Quel contesto di «confusione» — che si dipanava attraverso l’esperienza di un silenzio «bianco», che era, come quel colore, sintesi di tutto lo spettro cromatico, cioè compimento di tutte le parole importanti — spiegava lo sbocciare del tema già ben chiaro nel titolo, La dimensione contemplativa della vita. Era, questa, la prima, sorprendente Lettera pastorale del neo-arcivescovo di Milano. La città, infatti, in quegli anni era ancora molto tormentata: si intravedevano i germi della successiva crisi politica, incombeva ancora con tutta la sua brutalità il terrorismo, si erano allentati i valori etici e si registrava un clima di sfiducia nella stessa comunità ecclesiale. Martini, anziché tuffarsi in quel groviglio alla maniera della Marta evangelica, sceglieva la via «più necessaria» imboccata da Maria, quella dell’ascolto contemplativo, della riflessione, del silenzio, della preghiera, del mistero della persona.
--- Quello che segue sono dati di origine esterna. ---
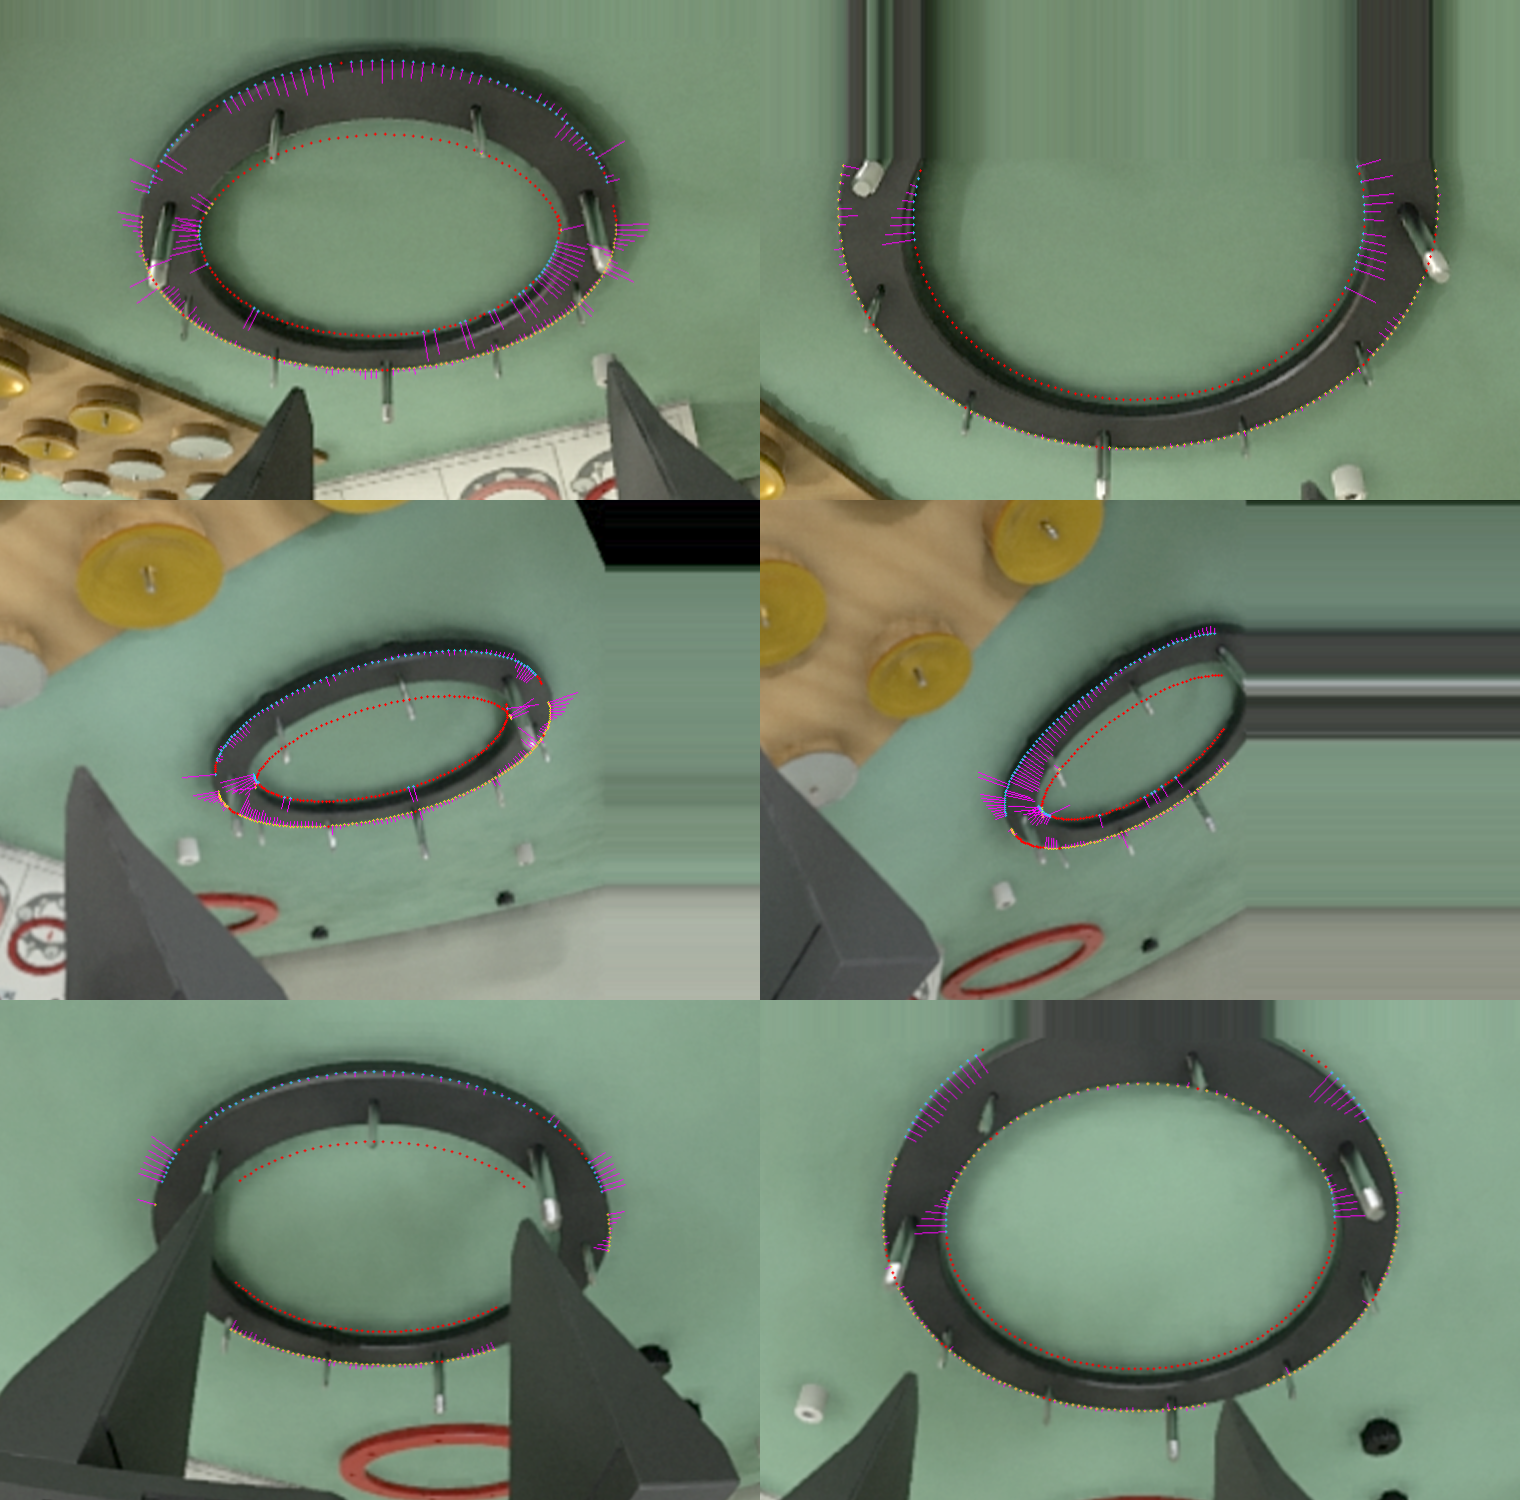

Questa linea rigeneratrice attraverserà anche la seconda Lettera — In principio, la Parola — esplicitamente dedicata alla voce di Dio che ci interpella nell’ascolto autentico, trapassando il brusio delle chiacchiere e l’urlo degli eventi storici. Lo stesso filo tematico percorrerà anche le successive Lettere pastorali che pure penetreranno nella piazza della città, ossia della vita civile, sociale, culturale, religiosa della diocesi di cui Martini era pastore. È perciò significativo che il Corriere della Sera, il quotidiano milanese per eccellenza, abbia voluto riproporre in otto tappe l’intero messaggio indirizzato dall’arcivescovo ai fedeli ambrosiani, ma aperto al tempo stesso a tutti i cittadini che, anche se lontani dalla fede, si sentivano spesso interpretati e interpellati da Martini.
Noi ora non vogliamo delineare i contenuti di questi documenti anche perché tra le doti del cardinale c’erano la limpidità del pensiero e la chiarezza del dettato. Infatti egli, idealmente e concretamente, confermava nei suoi scritti e nella sua predicazione il motto di quel grande oratore che fu san Bernardino da Siena: «Colui che parla chiaro, ha chiaro l’animo suo». È invece rilevante definire per i lettori il genere letterario specifico delle Lettere pastorali che sono un’espressione fondamentale del magistero episcopale, cioè della funzione di guida e di maestro che il vescovo deve adempiere. La Lettera delinea il programma della vita religiosa di una comunità, sia nella sua dimensione di contenuti ideali, tematici e di verità, sia nella concretezza dell’esistenza personale e comunitaria.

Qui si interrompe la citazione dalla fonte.